On The Deals Shaping Our Economy

South Africa’s Communications Minister Solly Malatsi has officially directed the regulator, Icasa, to amend rules that have long blocked Elon Musk's Starlink from operating in the country.

  • The Change: The directive instructs Icasa to accept "Equity Equivalent Investment Programmes" (EEIPs).

  • How it Works: Instead of meeting the strict requirement to sell 30% equity to historically disadvantaged groups (HDG), multinationals could instead invest in skills development, infrastructure, and digital inclusion.

  • Why it Matters: This policy shift is explicitly designed to accelerate broadband access and lower costs by allowing international giants like SpaceX to enter the market without diluting ownership.

"The directive is given having regard to the need to promote numerous policy goals... taking account of the contribution to investment and competition that can be made by international entities."

Minister Solly Malatsi

The Backlash: ANC Cries Foul

The African National Congress (ANC) has fiercely rejected the move, accusing the Democratic Alliance (DA) minister of "serious overreach" and undermining transformation.

  • The Friction: The ANC argues that replacing ownership with "equivalents" threatens the country's transformation framework and bypasses parliamentary oversight.

  • The Accusation: They claim this mirrors a trend where DA ministers "seek to bypass Parliament" to reform laws through executive directives.

"South Africa has invested decades building an ICT sector that promotes inclusion... [this] risks reversing hard-won gains and entrenching foreign dominance."

ANC Statement

The "Culture War": Musk Weighs In

Elon Musk escalated the tension on X (formerly Twitter), framing the regulatory hurdles as evidence of systemic bias against white South Africans.

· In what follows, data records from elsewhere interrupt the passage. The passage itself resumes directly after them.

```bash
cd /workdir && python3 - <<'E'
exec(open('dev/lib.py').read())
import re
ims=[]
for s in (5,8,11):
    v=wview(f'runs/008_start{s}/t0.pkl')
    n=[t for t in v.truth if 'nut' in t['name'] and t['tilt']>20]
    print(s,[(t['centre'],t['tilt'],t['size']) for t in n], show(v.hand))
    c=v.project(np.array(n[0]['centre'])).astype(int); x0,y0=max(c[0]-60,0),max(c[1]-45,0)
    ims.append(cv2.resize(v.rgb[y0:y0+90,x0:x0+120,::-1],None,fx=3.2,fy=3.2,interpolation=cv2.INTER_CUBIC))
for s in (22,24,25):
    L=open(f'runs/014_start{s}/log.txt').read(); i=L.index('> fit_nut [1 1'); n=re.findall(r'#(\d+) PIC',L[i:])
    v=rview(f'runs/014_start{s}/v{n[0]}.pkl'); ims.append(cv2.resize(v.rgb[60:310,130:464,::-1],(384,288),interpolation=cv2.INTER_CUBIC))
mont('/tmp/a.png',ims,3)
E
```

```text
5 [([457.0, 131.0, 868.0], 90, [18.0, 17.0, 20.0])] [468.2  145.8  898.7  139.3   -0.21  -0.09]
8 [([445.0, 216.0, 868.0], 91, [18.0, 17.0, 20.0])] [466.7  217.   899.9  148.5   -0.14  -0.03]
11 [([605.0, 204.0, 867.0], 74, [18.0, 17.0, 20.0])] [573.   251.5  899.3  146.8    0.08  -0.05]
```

  • The Claim: Musk tweeted that South Africa now has "more anti-White laws than Apartheid had anti-Black laws," sharing a graph from the Free Market Foundation depicting a rise in race-based legislation.

  • The Sentiment: He called the current legal landscape "deeply wrong" and argued for "no race-based laws".

Reality Check: The Inequality Gap

While Musk criticizes the volume of race-based laws, fresh data highlights the structural economic disparities the laws were designed to address.

Metric

Statistic

Wealth Concentration

The richest 10% hold 86% of South Africa's wealth, while the bottom 50% hold virtually nothing.

Land Ownership

The 2017 land audit reveals that white South Africans own 72% of farms and agricultural holdings, compared to just 4% held by black South Africans.

Poverty

Despite progress, 23 million citizens still live below the poverty line, with rural and female-headed households most affected.

The Bottom Line

The Starlink debate is no longer just about faster internet. It has become a proxy war over the Government of National Unity's stability, the validity of Black Economic Empowerment (BEE), and the persistent legacy of economic inequality.